North and South Kivu, in the east on the Rwandan border, is one of the most bitterly contested areas, with 1.4 million people internally displaced. While the roots of conflict in the area are deep and complex, the 1994 genocide in Rwanda served as a catalyst to the current displacement and violence. After the genocide, many Hutu extremist perpetrators joined hundreds of thousands of Hutu refugees who feared retribution in fleeing to the Kivus (among other areas) from Rwanda. From there, the militants launched attacks on the new Rwandan government, as well as on Congolese Tutsi. In 1996 Rwanda and Uganda sent their own forces into the area; in the course of their invasion they and their allies killed thousands of Hutus, both combatants and non-combatants alike. As conflict has continued and spread, all identity groups living in the area have been affected, including Batwa/Bambuti.

Ethnic tensions have been exacerbated by successive waves of conflict-driven displacement, and by the ensuing land disputes. UNHCR estimates that over 50,000 mainly Tutsi refugees from the DRC currently live in camps in Rwanda, but the Rwandan authorities claim that three times that number live outside the camps. The anticipated return of refugees, particularly in light of the February signing of a tri-partite repatriation agreement between UNHCR and the two governments, has further increased these tensions.
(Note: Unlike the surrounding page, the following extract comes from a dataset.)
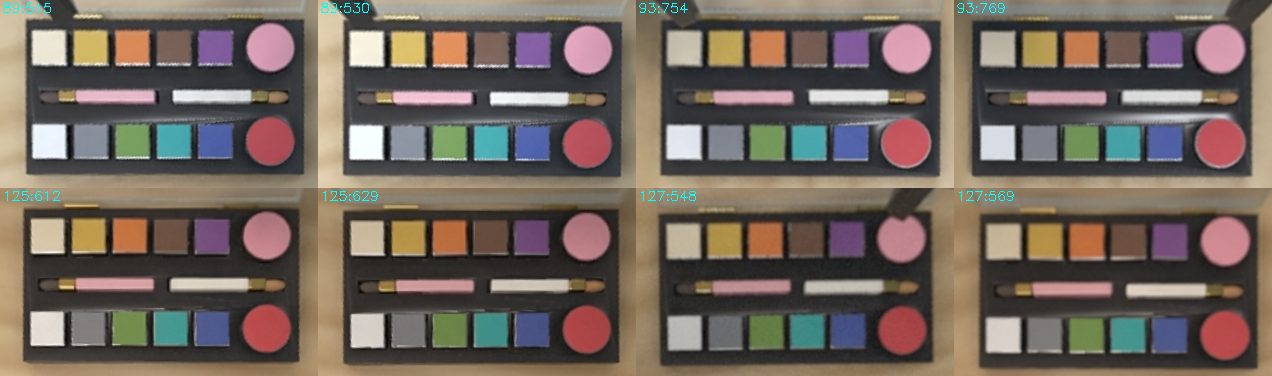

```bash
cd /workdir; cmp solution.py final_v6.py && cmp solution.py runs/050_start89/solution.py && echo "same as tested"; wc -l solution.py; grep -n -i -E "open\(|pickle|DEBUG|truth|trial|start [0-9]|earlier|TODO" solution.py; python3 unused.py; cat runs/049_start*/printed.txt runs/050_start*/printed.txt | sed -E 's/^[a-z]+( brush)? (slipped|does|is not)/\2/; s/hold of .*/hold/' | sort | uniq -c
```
In a controversial move, in 2009 UN peacekeepers began providing support to DRC military operations in the Kivus against the predominantly Hutu rebels of the Democratic Forces for the Liberation of Rwanda, FDLR, in an effort to stabilize the region by military means. However, the DRC military is itself accused of committing violations with impunity, while the FDLR continues to carry out abuses undeterred. Both DRC military and rebel militias have been accused of rapes against the civilian population. All ethnicities have suffered in this regard, though UN and other sources have indicated that specific groups have at times been targeted for particularly vicious or widespread 'retaliatory' rapes and related killings due to the victims' perceived sympathies with rival factions.

The LRA, pushed out of Uganda in 2005, is now said to be operating in a remote border area between southern Sudan, the DRC and the CAR. Between January and April 2010, it reportedly killed at least 96 civilians around the town of Niangara, Orientale province, and abducted dozens more, in spite of the presence of UN peacekeepers there. The LRA has also been accused of forcibly recruiting civilians, particularly children, as porters, cooks and combatants, and of widespread mutilation and sexual violence against women and girls, including during revenge attacks on communities it perceives as supporting the state. By May 2010, the UN reported that the LRA had killed almost 2,000 people in Orientale province since December 2007. For their part, government soldiers have also been accused of serious violations against civilians, including unlawful killings and rape.

In Equateur province, over 100,000 refugees have reportedly fled across the Ubangui River to the Republic of Congo as a result of what began as an inter-ethnic clash between the Enyele and Munzaya tribes over fishing rights, with tens of thousands internally displaced.

During mass expulsions of Congolese from Angola in October, a large number of women and girls were reportedly raped by Angolan security forces. Special Representative of the UN Secretary-General (UN SRSG) on sexual violence in conflict Margot Wallström urged both governments to investigate.

Meanwhile, human rights defenders struggling to protect women and girls and to bring perpetrators to account are themselves under serious threat. Amnesty International reported that in October Clémence Bakatuseka, an activist working for victims of sexual violence in North Kivu, was reportedly attacked at her home by armed men in uniform demanding money.

In another case, the body of Floribert Chebeya Bahizire, executive director of one of the DRC's largest human rights organizations and of the national network of human rights groups, was found in June in Kinshasa, the day after he was summoned to meet with police officials there. His driver, Fidèle Bazana Edadi, is reported to be still missing.